Mentre il suo sguardo vacuo si spostava sul gruppo dei clienti divertiti, si rese lentamente conto dei loro sorrisi e finalmente accennò a sua volta a un sorriso timido per la spiritosaggine che aveva appena sentita ma che ovviamente non capiva.

Mi sentii nauseato mentre fissavo quel sorriso idiota, inespressivo, gli occhi grandi e accesi di un bambino incerto ma ansioso di compiacere agli adulti. Ridevano di lui perché era un ritardato mentale.

E anch’io avevo riso di lui.

Di colpo ebbi un impeto di collera contro me stesso e contro quelli che lo beffeggiavano. Scattai dalla sedia e gridai: — Piantatela! Lasciatelo in pace! Non è colpa sua se non capisce! Non può farci niente se è così!
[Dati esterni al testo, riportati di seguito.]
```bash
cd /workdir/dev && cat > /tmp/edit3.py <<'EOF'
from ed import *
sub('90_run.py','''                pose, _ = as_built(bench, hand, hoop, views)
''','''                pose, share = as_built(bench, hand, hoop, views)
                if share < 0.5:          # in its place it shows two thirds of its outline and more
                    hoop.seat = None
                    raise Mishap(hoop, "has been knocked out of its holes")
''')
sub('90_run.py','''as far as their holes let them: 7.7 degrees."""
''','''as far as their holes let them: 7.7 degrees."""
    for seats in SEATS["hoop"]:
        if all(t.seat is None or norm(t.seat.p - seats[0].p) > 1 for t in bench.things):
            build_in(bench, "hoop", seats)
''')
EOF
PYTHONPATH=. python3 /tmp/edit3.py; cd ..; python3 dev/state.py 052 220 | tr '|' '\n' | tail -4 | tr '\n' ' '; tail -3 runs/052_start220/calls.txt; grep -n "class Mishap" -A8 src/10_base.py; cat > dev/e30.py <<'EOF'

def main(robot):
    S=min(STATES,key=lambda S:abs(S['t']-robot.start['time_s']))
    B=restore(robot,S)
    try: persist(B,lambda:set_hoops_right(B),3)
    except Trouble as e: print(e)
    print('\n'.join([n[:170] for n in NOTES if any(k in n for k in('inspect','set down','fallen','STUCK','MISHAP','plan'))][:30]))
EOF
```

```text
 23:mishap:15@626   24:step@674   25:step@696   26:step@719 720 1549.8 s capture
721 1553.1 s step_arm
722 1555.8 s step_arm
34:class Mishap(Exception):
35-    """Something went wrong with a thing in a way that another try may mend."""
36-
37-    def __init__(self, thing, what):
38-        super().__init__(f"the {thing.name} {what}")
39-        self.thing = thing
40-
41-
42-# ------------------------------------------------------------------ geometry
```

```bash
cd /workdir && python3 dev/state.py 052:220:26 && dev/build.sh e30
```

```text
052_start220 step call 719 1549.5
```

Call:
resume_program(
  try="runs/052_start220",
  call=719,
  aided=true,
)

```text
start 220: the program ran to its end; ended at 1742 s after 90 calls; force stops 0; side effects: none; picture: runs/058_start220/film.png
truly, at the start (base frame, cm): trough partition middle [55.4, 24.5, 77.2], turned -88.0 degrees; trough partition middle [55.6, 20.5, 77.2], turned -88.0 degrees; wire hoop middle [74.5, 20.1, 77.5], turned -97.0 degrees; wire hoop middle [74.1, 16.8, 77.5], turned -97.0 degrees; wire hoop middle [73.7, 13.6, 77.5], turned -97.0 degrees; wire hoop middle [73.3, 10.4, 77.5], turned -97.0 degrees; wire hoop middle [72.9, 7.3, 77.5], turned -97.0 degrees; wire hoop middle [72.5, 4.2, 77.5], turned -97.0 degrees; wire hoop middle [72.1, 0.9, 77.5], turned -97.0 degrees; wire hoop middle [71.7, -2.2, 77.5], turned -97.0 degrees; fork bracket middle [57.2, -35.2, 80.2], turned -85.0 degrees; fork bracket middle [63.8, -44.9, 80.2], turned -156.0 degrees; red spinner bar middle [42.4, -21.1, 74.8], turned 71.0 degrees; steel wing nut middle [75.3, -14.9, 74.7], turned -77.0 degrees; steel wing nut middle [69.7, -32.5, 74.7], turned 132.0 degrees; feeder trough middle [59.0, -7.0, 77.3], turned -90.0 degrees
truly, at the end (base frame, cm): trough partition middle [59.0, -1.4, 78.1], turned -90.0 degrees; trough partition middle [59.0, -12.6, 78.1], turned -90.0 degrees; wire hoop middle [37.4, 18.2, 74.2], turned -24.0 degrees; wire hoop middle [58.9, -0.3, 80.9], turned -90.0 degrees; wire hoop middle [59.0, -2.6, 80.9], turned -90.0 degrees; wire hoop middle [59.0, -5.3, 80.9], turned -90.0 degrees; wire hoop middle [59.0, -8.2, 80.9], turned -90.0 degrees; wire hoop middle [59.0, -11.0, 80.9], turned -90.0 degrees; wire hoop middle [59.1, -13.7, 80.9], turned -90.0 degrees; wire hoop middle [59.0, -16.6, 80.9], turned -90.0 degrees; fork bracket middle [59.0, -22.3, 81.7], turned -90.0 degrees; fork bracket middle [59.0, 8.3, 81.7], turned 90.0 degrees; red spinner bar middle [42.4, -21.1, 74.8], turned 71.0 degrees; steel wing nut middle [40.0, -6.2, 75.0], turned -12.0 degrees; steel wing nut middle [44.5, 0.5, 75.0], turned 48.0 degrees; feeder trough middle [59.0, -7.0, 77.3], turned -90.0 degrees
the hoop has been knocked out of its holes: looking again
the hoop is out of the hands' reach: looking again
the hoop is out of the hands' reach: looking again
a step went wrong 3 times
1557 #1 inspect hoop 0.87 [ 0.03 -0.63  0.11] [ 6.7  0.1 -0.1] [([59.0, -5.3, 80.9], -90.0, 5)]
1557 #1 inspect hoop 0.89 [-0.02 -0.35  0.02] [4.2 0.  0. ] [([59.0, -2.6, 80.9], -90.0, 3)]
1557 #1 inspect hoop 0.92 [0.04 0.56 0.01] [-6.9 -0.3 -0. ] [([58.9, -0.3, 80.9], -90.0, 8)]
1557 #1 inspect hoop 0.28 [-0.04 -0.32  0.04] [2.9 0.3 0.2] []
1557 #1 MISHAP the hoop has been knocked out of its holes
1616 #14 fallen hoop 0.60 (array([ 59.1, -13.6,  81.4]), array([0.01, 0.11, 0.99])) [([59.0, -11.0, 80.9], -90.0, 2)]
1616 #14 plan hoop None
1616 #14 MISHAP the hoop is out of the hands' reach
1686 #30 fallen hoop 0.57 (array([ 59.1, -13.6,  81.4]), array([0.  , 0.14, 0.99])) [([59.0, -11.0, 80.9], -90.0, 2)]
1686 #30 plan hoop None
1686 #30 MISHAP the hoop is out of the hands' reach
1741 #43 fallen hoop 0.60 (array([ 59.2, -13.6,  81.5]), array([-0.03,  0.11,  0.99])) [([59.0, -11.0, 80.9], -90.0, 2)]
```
Ma è sempre un essere umano!

La stanza di colpo fu immersa nel silenzio. Imprecai dentro di me perché avevo perso il controllo. Cercavo di non guardare il ragazzo mentre me ne andavo via senza aver toccato cibo. Provavo vergogna per entrambi.

È strano come persone sensibili e corrette, che non penserebbero mai di approfittare di un uomo senza braccia o senza occhi, non esitino minimamente a trattare male una persona che non ha il dono dell’intelligenza. Mi mandava su tutte le furie l’idea che anch’io, fino a poco tempo prima, avevo fatto stupidamente il pagliaccio per gli altri.

E me ne ero quasi scordato.

Avevo celato a me stesso l’immagine del vecchio Charlie Gordon perché, adesso che sono intelligente, non volevo più avere dentro di me la consapevolezza di quel passato. Ma oggi, guardando quel ragazzo, per la prima volta ho capito che cosa sono stato anch’io. Ero proprio come lui!

Solo poco tempo fa ho scoperto che la gente rideva di me. Adesso capisco che involontariamente mi univo a loro per ridere di me stesso. Questo fa più male di tutto.

Spesso ho riletto i miei rapporti e ho osservato l’ignoranza, l’infantilità, la minuscola intelligenza che da una stanza buia, attraverso il buco della serratura, scrutava verso la luce accecante dell’esterno. Mi rendo conto che perfino nella mia stupidità sapevo di essere inferiore e sapevo che gli altri avevano qualcosa che a me mancava… qualcosa che a me era negato. Nella cecità della mia mente pensavo che si trattasse di qualcosa collegato alla capacità di leggere e scrivere ed ero certo che se avessi potuto impadronirmi di questi mezzi avrei automaticamente ottenuto anche l’intelligenza.